128    Per quanto riguarda, in particolare, il testo di una disposizione del diritto dell’Unione, sempre per giurisprudenza costante, la formulazione utilizzata in una delle versioni linguistiche non può essere l’unico elemento a sostegno dell’interpretazione di questa disposizione né si può attribuire ad essa un carattere prioritario rispetto alle altre versioni linguistiche. Le disposizioni del diritto dell’Unione devono infatti essere interpretate ed applicate in modo uniforme, alla luce delle versioni esistenti in tutte le lingue dell’Unione. In caso di difformità tra le diverse versioni linguistiche di un testo di diritto dell’Unione, la disposizione in questione dev’essere interpretata alla luce dell’economia generale e della finalità della normativa di cui essa costituisce un elemento (v. sentenza del 1o marzo 2016, Alo e Osso, C‑443/14 e C‑444/14, EU:C:2016:127, punto 27 e giurisprudenza ivi citata).

129    In primo luogo, occorre rilevare che, nel caso di specie, sussistono divergenze tra le diverse versioni linguistiche della disposizione in questione. Infatti, se, nella versione inglese dell’articolo 2, paragrafo 2, del regolamento di base, le vendite del prodotto di cui trattasi da prendere in considerazione come vendite interne ai fini della determinazione del valore normale sono quelle in cui il prodotto in esame è «intended» al consumo sul mercato interno del paese esportatore, il che potrebbe essere interpretato nel senso che l’intenzione del venditore è il criterio rilevante, altre versioni linguistiche di detta disposizione, quali le versioni francese, tedesca, neerlandese, spagnola, italiana, danese, finlandese o ceca, utilizzano, rispettivamente, il termine «destiné», «zum Verbrauch», «bestemde», «destinado», «destinato», «bestemt», «tarkoitetun» e «ke», che fa riferimento alla destinazione del prodotto di cui trattasi senza riferirsi all’intenzione del produttore circa detta destinazione al momento della vendita.

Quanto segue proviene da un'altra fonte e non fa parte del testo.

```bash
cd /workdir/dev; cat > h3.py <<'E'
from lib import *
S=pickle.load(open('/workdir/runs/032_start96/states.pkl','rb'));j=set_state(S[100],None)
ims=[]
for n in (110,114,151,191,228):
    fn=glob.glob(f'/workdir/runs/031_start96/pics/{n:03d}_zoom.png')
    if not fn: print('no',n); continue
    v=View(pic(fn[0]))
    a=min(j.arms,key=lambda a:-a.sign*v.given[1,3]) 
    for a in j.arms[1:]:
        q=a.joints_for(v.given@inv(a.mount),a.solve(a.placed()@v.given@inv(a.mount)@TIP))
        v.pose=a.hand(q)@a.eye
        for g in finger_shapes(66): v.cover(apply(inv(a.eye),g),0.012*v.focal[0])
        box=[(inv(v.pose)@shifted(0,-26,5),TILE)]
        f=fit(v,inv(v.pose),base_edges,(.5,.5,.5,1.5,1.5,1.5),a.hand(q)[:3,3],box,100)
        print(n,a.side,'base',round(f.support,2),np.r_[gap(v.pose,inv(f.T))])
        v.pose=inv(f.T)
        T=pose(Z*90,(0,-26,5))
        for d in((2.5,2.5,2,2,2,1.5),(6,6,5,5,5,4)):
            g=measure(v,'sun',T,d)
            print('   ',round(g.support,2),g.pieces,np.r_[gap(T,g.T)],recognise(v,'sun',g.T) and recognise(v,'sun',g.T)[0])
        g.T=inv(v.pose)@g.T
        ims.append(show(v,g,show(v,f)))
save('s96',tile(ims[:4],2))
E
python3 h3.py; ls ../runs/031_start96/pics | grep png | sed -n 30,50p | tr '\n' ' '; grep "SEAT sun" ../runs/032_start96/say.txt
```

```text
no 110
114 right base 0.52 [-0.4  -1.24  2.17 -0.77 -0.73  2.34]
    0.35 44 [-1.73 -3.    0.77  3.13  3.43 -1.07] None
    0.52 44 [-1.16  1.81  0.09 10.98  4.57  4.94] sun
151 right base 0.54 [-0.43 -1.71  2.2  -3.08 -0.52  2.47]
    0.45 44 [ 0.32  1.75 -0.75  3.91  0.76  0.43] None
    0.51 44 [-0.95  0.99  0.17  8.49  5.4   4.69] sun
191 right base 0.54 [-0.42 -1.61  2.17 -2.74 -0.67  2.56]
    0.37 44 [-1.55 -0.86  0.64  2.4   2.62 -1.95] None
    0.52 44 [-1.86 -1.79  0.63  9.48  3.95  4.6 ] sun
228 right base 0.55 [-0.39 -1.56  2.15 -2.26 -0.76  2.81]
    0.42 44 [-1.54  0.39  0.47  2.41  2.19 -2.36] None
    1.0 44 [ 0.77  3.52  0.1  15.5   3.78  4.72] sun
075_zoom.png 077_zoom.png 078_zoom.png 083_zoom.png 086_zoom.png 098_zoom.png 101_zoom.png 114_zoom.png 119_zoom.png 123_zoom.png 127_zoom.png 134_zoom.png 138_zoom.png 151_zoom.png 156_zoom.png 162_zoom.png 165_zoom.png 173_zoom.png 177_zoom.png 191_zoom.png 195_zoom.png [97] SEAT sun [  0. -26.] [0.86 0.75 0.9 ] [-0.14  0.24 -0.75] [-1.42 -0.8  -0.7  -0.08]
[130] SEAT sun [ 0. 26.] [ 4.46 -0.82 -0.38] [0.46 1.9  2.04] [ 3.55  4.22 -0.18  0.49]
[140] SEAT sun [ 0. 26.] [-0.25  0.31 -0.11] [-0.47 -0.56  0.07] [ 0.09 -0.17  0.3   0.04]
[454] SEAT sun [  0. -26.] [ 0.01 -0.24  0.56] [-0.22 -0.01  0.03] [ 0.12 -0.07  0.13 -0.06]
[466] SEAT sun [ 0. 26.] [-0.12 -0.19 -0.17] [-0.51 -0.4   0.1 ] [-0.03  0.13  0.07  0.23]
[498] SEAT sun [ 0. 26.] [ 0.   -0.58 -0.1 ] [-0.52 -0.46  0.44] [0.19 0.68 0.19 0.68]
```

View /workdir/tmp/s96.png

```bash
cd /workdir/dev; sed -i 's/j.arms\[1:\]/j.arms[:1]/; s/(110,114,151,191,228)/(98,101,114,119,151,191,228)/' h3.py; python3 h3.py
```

130    In secondo luogo, si deve affermare che, al pari delle versioni dell’articolo 2, paragrafo 2, del regolamento di base menzionate al punto 129 della presente sentenza, facenti riferimento alla destinazione delle vendite e non all’intenzione del venditore circa la loro destinazione, l’articolo 2.1 dell’accordo antidumping utilizza, nelle sue tre lingue ufficiali, rispettivamente, l’espressione «destined for consumption» in inglese, «destiné à la consommation» in francese e «destinado al consumo» in spagnolo [ossia, «destinato al consumo»]. Orbene, dalla giurisprudenza risulta che le disposizioni del regolamento di base devono essere interpretate, per quanto possibile, alla luce delle corrispondenti disposizioni dell’accordo antidumping (sentenza del 22 maggio 2014, Guangdong Kito Ceramics e a./Consiglio, T‑633/11, non pubblicata, EU:T:2014:271, punto 38; v. anche, in tal senso, sentenza del 9 gennaio 2003, Petrotub e Republica/Consiglio, C‑76/00 P, EU:C:2003:4, punto 57).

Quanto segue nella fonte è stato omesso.